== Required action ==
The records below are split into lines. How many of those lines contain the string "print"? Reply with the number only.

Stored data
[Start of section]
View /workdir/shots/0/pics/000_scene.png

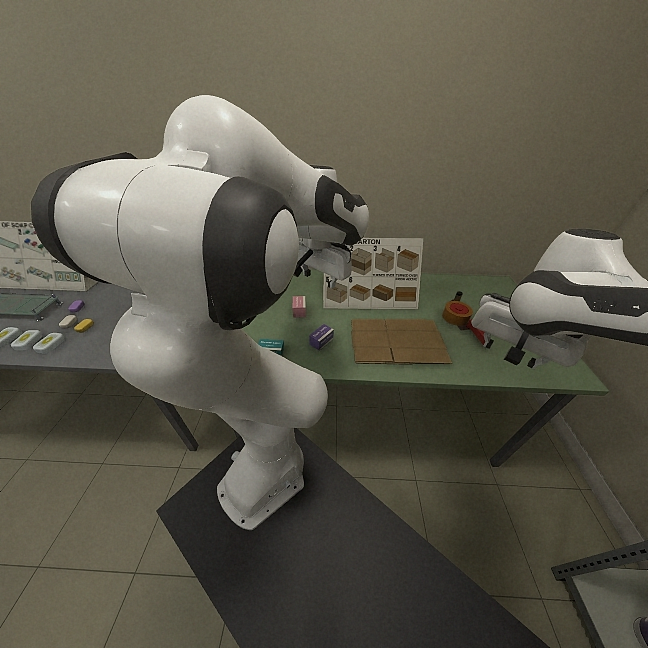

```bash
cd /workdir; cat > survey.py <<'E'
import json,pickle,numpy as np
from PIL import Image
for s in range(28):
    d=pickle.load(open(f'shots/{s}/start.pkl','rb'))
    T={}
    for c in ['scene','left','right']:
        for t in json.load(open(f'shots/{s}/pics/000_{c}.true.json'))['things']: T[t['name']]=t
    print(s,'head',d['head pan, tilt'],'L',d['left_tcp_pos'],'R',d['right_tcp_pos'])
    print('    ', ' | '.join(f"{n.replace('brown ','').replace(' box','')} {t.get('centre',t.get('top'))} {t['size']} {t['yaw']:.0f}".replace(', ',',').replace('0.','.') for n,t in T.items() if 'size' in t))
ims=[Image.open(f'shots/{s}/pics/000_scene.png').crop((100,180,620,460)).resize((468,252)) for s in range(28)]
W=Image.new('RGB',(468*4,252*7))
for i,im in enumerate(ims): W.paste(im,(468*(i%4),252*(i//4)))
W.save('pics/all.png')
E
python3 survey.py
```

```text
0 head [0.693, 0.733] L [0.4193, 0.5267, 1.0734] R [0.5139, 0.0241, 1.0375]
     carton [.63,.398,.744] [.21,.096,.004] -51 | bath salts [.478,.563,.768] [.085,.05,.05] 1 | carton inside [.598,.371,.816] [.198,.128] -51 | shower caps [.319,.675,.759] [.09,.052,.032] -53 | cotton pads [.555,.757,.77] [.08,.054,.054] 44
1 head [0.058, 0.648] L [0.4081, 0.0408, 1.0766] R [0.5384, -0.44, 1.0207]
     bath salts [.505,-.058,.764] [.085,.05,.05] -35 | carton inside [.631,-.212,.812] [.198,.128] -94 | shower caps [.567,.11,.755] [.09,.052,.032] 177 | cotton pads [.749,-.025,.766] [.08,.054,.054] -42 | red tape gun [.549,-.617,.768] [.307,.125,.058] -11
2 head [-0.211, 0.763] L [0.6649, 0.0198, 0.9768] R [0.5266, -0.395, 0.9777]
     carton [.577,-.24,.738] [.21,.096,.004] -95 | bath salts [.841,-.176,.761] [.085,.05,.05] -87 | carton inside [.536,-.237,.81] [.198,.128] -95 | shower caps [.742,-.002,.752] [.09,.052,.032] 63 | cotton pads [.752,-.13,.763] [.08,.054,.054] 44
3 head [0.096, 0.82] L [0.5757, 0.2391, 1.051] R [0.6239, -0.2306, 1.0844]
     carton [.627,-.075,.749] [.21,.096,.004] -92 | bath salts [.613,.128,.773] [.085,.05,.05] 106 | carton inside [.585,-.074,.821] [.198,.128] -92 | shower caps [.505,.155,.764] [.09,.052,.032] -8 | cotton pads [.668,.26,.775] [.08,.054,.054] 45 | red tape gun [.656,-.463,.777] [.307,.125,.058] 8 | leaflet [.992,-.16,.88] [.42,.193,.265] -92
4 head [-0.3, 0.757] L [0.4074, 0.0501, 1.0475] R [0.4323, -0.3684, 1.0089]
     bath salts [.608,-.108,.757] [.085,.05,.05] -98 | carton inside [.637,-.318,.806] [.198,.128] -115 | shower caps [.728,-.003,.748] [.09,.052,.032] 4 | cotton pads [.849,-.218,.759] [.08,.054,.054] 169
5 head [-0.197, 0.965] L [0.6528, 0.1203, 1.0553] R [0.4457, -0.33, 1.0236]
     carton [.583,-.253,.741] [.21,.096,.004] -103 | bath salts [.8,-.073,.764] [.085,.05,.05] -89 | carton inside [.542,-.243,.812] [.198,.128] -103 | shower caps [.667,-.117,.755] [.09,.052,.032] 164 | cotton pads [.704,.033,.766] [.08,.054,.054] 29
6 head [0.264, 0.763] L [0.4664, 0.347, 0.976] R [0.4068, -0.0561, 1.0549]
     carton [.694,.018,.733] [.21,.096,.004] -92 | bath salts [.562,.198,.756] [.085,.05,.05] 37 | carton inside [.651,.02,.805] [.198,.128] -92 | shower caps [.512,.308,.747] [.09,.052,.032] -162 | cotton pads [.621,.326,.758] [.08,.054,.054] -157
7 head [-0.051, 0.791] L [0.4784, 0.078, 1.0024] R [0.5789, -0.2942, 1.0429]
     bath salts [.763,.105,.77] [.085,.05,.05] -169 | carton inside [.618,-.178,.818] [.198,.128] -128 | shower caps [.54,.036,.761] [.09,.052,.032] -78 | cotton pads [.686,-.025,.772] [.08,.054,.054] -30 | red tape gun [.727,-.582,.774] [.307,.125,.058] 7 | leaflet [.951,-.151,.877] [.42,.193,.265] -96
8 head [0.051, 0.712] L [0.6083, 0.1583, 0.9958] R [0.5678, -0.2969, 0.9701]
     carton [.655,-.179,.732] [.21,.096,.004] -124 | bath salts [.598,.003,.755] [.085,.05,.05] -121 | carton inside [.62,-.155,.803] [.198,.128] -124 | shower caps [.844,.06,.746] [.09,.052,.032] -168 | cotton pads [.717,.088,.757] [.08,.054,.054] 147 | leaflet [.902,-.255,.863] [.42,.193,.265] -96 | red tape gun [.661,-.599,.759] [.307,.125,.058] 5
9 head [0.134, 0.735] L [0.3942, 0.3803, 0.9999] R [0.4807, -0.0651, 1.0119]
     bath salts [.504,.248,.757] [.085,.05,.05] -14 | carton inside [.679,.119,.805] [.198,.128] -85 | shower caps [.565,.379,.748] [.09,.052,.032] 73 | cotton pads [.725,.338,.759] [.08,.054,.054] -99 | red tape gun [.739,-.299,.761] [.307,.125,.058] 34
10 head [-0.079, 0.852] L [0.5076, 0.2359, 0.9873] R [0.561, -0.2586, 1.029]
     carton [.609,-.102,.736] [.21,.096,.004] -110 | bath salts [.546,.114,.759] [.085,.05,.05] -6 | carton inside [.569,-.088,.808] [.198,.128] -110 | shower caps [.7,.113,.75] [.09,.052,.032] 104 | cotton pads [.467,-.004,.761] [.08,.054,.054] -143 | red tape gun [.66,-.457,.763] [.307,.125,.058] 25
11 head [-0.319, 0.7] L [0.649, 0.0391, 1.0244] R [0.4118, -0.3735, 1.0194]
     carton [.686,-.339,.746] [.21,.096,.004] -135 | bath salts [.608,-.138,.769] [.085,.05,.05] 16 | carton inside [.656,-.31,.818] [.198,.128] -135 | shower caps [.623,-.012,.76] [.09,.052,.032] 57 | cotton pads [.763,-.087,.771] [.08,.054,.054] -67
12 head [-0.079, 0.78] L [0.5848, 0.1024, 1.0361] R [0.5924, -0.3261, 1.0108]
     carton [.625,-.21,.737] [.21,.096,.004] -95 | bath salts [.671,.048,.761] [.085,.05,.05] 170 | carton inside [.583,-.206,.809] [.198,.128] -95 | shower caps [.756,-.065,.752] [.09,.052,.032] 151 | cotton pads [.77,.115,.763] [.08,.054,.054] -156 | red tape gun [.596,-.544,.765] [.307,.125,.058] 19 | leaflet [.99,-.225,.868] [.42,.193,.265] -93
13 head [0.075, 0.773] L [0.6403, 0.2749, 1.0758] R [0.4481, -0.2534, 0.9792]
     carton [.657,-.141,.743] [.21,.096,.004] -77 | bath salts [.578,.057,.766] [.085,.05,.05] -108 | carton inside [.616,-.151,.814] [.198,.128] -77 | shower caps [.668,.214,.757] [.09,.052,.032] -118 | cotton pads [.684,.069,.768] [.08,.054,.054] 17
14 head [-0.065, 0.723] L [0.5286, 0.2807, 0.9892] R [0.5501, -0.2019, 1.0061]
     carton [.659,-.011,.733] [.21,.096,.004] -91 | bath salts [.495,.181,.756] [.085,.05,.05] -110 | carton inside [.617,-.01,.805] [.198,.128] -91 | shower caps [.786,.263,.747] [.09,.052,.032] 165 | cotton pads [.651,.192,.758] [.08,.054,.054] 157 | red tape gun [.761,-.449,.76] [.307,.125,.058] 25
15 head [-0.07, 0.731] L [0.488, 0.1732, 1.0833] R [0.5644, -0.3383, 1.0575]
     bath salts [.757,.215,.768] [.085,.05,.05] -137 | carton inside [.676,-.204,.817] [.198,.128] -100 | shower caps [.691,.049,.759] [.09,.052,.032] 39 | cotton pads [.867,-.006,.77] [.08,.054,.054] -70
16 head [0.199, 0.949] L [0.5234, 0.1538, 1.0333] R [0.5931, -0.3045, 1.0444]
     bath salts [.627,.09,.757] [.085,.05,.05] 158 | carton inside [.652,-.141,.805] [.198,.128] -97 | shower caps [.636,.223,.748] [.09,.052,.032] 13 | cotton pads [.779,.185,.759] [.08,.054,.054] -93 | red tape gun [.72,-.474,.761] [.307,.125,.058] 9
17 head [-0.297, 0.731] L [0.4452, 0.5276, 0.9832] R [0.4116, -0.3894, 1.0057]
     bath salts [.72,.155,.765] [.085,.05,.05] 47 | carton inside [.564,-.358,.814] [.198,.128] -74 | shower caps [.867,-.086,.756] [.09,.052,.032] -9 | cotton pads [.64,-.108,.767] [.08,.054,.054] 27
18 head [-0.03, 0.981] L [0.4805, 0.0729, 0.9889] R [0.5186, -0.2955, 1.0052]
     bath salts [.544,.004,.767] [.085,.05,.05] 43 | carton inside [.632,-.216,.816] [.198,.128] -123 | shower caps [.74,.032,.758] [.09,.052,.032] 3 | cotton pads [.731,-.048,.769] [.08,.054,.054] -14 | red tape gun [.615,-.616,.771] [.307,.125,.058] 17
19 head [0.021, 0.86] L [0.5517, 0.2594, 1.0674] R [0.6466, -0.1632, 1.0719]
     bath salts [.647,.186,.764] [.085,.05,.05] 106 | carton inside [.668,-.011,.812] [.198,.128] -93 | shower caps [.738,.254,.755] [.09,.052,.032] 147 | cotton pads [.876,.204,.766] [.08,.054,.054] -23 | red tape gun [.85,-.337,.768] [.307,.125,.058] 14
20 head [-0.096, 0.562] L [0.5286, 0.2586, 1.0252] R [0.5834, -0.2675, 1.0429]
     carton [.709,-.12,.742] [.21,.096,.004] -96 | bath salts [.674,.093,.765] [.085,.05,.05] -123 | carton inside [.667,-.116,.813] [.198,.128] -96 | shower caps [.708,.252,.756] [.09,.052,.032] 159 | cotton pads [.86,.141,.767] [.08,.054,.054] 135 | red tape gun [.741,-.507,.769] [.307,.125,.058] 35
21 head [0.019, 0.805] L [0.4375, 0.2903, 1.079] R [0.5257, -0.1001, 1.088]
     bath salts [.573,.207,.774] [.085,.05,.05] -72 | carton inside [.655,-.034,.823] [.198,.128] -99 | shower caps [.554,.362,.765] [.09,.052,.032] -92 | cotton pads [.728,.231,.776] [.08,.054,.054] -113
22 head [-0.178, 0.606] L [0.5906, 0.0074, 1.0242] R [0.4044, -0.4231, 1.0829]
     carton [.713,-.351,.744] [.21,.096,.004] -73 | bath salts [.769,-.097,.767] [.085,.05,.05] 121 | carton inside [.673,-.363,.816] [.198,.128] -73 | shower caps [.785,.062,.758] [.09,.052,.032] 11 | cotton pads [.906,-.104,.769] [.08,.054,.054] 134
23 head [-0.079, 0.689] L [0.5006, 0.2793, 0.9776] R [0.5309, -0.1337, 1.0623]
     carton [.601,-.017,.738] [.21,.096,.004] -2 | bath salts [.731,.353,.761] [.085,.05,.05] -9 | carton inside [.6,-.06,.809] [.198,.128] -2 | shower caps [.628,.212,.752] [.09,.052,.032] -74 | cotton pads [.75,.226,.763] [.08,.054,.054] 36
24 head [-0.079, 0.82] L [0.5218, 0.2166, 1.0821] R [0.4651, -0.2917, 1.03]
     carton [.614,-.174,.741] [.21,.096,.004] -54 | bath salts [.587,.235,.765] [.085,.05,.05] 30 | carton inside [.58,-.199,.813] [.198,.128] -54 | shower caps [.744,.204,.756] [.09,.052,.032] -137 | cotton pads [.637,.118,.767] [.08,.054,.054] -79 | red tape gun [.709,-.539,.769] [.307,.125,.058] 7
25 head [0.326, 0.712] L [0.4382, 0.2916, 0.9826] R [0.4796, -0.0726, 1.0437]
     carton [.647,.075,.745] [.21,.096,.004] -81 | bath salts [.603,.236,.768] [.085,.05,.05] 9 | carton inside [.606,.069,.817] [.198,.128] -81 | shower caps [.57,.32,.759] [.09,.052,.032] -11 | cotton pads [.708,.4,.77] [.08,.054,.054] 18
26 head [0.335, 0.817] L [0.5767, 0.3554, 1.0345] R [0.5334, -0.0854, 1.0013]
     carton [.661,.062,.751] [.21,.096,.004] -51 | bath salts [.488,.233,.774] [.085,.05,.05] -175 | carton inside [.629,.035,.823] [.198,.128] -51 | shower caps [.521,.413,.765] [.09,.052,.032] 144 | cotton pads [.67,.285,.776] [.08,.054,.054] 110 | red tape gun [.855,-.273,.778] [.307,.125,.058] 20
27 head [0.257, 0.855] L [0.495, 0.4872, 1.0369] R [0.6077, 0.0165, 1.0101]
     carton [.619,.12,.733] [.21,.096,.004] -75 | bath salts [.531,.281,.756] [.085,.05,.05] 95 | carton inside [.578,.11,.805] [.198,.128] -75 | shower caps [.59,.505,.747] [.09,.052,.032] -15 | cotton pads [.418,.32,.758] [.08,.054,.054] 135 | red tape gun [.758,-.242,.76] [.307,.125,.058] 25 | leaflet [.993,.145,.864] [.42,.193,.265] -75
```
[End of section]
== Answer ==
2